By MICHELLE AUAMOROMORO
WHEN Sergeant Frank Lausi Aroma was asked why he chose to become a prison officer, he smiled and pointed to what he was wearing: “The uniform.”
Aroma, 54, from Uritai village in Malalaua, Gulf joined the Correctional Service Department on March 5, 1985 after completing Grade 10 at the Malaulaua High School.
He loves the uniform and the red beret that goes with it. He wears it with pride and feels privileged to be serving the prison service since he entered Bomana Prison 35 years ago.
Sergeant Frank is the second eldest in the family of nine from Uritai village. He is now married with five children.
After he passed the initial training and was accepted as a warder, he was posted to the Beon Prison in Madang in 1986. Later he was brought back to the head office at Bomana.
In 1989, he was transferred to Baisu Prison in Mt Hagen, Western Highlands, where he served for seven years. He was posted back to Bomana in 1996 and has been serving there since.

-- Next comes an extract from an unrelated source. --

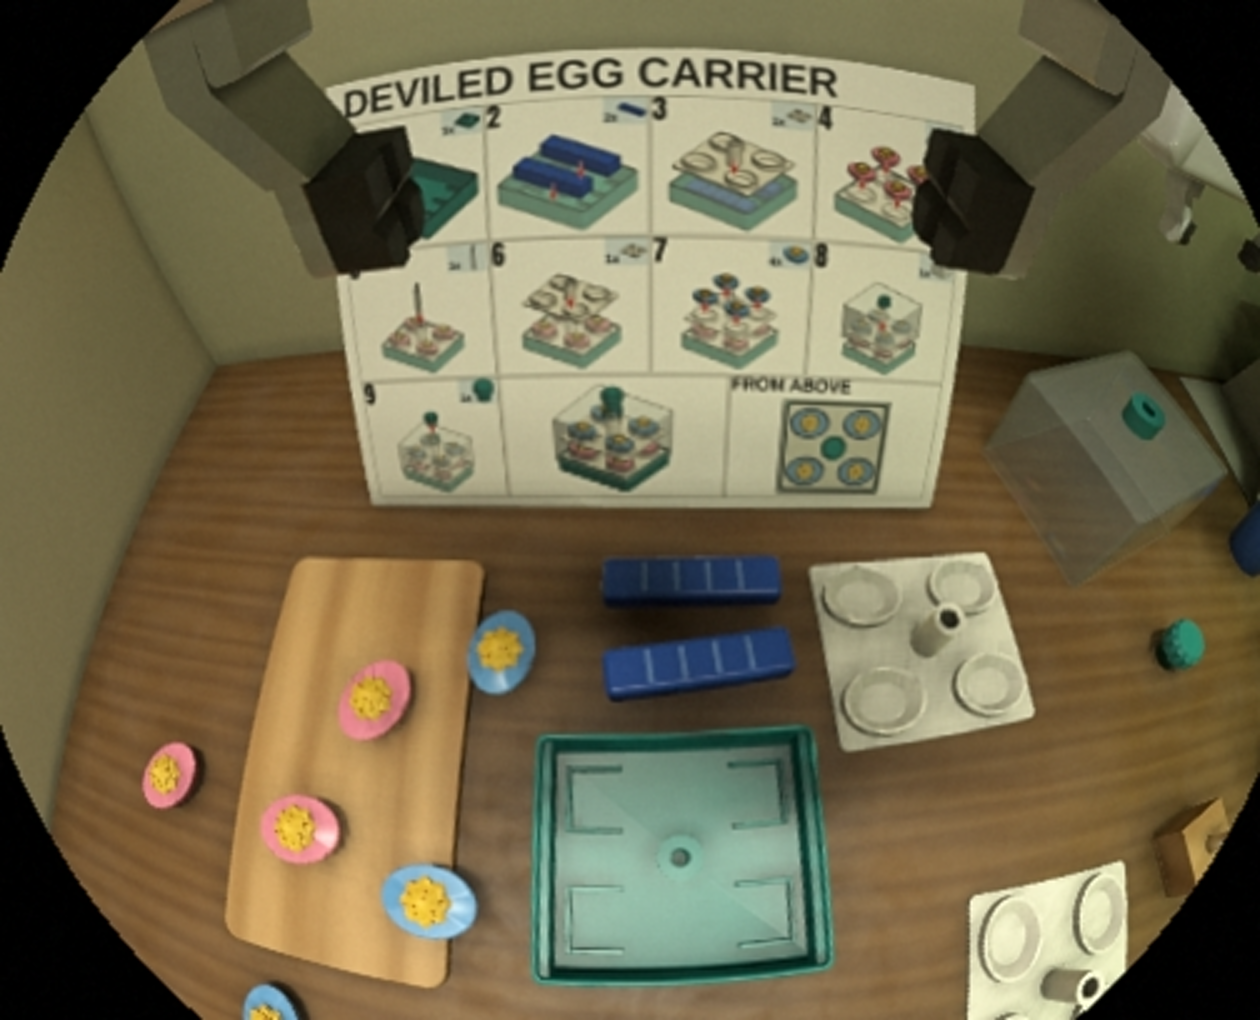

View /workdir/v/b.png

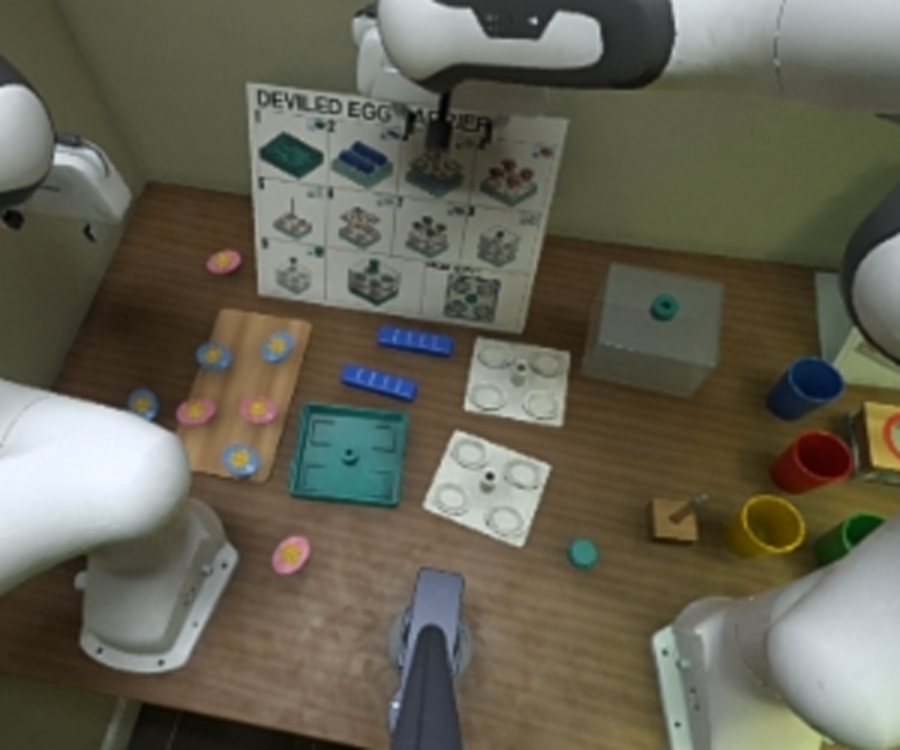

“ They must join not because of the money or the pension privileges. They must maintain the standard of discipline. I’ve been doing it since 1985 and I am still maintaining it today. They call me a role model.”
Part of his work involves escorting prisoners to court for their cases and back to Bomana. Some days, he escorts them to religious activities outside prison.
He was also privileged to be part of the security taskforce during the APEC Leaders’ Summit in November, 2018. Frank was promoted to the rank of sergeant that same year.
Today he looks after the procurement of uniforms for prison warders and inmates around the country.
He has often received accolades from his superiors including current CS Commissioner Stephen Pokanis for his commitment to his duty and loyalty to the uniform he proudly wears.
His colleagues look up to him as a role model as he always dresses smartly and neatly every day.
Looking back on his life of service, Frank is satisfied with how he had conducted himself all along and performing his duty to the best of his ability.
One thing he had noticed over the years though is the declining standard of discipline in the disciplined force.
He has been noticing young people being recruited today who lack discipline and showing no pride in the uniform he loves so much.
“When I joined, discipline was very high. But now it’s not happening.”
He hopes that will be addressed by the CS bosses.
He advises young people wanting to join the CS to understand how important discipline is in the prison service.
“They must join not because of the money or the pension privileges. They must maintain the standard of discipline.
“I’ve been doing it since 1985 and I am still maintaining it today. That’s why they call me a role model.”
Of course at his age, he knows he will soon have to take off for good that uniform he respects, and to enjoy his retirement.
“I’ve had enough of working so I need to retire and go back home.”
He knows he will do so with a happy heart because he has lived his dream.